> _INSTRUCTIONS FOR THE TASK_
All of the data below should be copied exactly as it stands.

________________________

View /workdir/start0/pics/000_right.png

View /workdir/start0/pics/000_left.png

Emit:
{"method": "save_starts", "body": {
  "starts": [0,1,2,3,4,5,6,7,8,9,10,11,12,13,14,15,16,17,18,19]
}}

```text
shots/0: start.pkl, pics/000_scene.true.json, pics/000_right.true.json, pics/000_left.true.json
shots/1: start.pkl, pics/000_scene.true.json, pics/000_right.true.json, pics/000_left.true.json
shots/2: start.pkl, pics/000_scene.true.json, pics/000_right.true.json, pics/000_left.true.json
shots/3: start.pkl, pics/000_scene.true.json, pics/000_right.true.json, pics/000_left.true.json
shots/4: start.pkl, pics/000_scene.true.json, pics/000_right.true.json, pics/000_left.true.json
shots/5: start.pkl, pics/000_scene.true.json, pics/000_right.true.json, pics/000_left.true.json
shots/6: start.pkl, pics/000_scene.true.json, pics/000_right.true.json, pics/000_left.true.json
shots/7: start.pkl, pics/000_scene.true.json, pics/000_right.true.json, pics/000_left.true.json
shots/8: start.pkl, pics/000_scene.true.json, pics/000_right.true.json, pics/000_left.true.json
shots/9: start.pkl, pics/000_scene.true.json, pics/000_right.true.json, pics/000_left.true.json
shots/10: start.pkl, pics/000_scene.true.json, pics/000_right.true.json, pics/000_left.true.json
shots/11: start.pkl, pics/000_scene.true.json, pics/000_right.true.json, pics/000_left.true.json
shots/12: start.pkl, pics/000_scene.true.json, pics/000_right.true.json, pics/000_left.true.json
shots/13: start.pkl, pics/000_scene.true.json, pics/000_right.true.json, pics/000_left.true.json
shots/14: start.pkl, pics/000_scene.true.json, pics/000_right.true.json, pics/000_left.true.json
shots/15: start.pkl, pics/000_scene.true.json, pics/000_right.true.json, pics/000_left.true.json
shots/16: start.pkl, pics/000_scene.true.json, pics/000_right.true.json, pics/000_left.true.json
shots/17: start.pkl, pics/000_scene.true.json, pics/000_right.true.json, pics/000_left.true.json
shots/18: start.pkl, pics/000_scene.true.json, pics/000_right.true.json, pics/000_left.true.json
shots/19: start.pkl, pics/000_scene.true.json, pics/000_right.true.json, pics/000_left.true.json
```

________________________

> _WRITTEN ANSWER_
View /workdir/start0/pics/000_right.png

View /workdir/start0/pics/000_left.png

Emit:
{"method": "save_starts", "body": {
  "starts": [0,1,2,3,4,5,6,7,8,9,10,11,12,13,14,15,16,17,18,19]
}}

```text
shots/0: start.pkl, pics/000_scene.true.json, pics/000_right.true.json, pics/000_left.true.json
shots/1: start.pkl, pics/000_scene.true.json, pics/000_right.true.json, pics/000_left.true.json
shots/2: start.pkl, pics/000_scene.true.json, pics/000_right.true.json, pics/000_left.true.json
shots/3: start.pkl, pics/000_scene.true.json, pics/000_right.true.json, pics/000_left.true.json
shots/4: start.pkl, pics/000_scene.true.json, pics/000_right.true.json, pics/000_left.true.json
shots/5: start.pkl, pics/000_scene.true.json, pics/000_right.true.json, pics/000_left.true.json
shots/6: start.pkl, pics/000_scene.true.json, pics/000_right.true.json, pics/000_left.true.json
shots/7: start.pkl, pics/000_scene.true.json, pics/000_right.true.json, pics/000_left.true.json
shots/8: start.pkl, pics/000_scene.true.json, pics/000_right.true.json, pics/000_left.true.json
shots/9: start.pkl, pics/000_scene.true.json, pics/000_right.true.json, pics/000_left.true.json
shots/10: start.pkl, pics/000_scene.true.json, pics/000_right.true.json, pics/000_left.true.json
shots/11: start.pkl, pics/000_scene.true.json, pics/000_right.true.json, pics/000_left.true.json
shots/12: start.pkl, pics/000_scene.true.json, pics/000_right.true.json, pics/000_left.true.json
shots/13: start.pkl, pics/000_scene.true.json, pics/000_right.true.json, pics/000_left.true.json
shots/14: start.pkl, pics/000_scene.true.json, pics/000_right.true.json, pics/000_left.true.json
shots/15: start.pkl, pics/000_scene.true.json, pics/000_right.true.json, pics/000_left.true.json
shots/16: start.pkl, pics/000_scene.true.json, pics/000_right.true.json, pics/000_left.true.json
shots/17: start.pkl, pics/000_scene.true.json, pics/000_right.true.json, pics/000_left.true.json
shots/18: start.pkl, pics/000_scene.true.json, pics/000_right.true.json, pics/000_left.true.json
shots/19: start.pkl, pics/000_scene.true.json, pics/000_right.true.json, pics/000_left.true.json
```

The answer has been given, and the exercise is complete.